In Section 1.3 of the book "Martingale Limit Theory and Its Applications" by P. Hall and C. C. Heyde, the authors give a martingale proof for the following result: If $S_n = \sum_{i=1}^n X_i$ is a sum of independent random variables with $S_n$ converging in distribution as $n\rightarrow \infty$, then $S_n$ converges almost surely. See here for an alternative proof.
In the above book, the authors argue that since $Z_n = \dfrac{e^{i t S_n}}{ E[e^{i t S_n}]}$ is a martingale, the martingale convergence theorem quickly yields the asserted result. Here the filtration is defined by $\mathcal{F}_n = \sigma\left(X_1, \ldots, X_n\right)$, and this martingale property of $Z_n$ is a consequence of the independence among $(X_n)_{n \geq 1}$. I initially thought this is a very nice proof, but I was not able to complete the details. So I would like to know how to rigorously prove the claim using the martingale $Z_n$. Thanks!

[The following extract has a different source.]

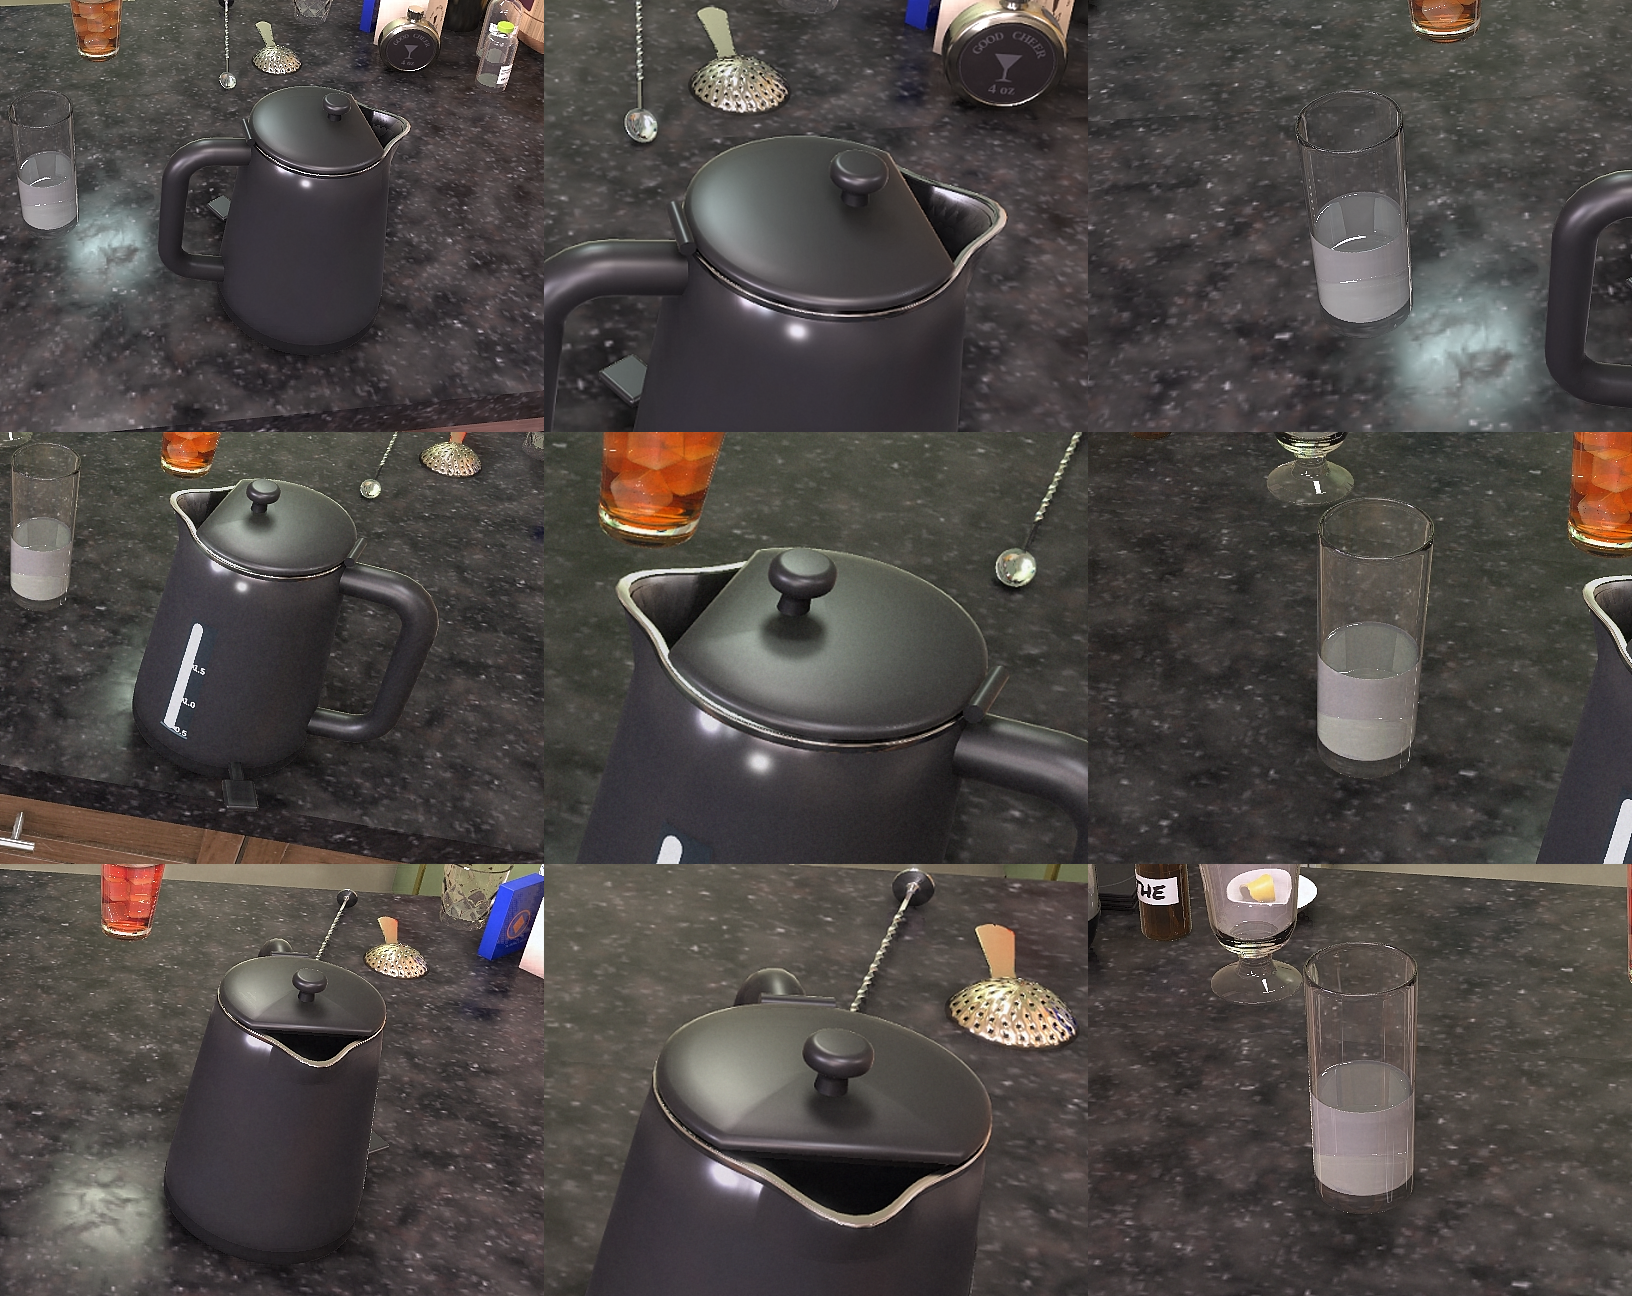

Below is how I continued with this martingale approach and why I got stuck
I will denote $Z_n$ by $Z_n(t)$ to emphasize its dependence on $t$. Convergence in distr. implies the convergence of characteristic functions. And the continuity of characteristic function at $t = 0$ allows us to prove that, for any sufficiently small $t$, $Z_n(t)$ converges a.s. and thus $e^{i t S_n}$ converges a.s. However, $e^{i t S_n}$ is a periodic function, and, apparently, we can only conclude that almost surely, $e^{i t S_n}$ converges for countably many $t$. I don't know how to conclude that $S_n$ converges a.s.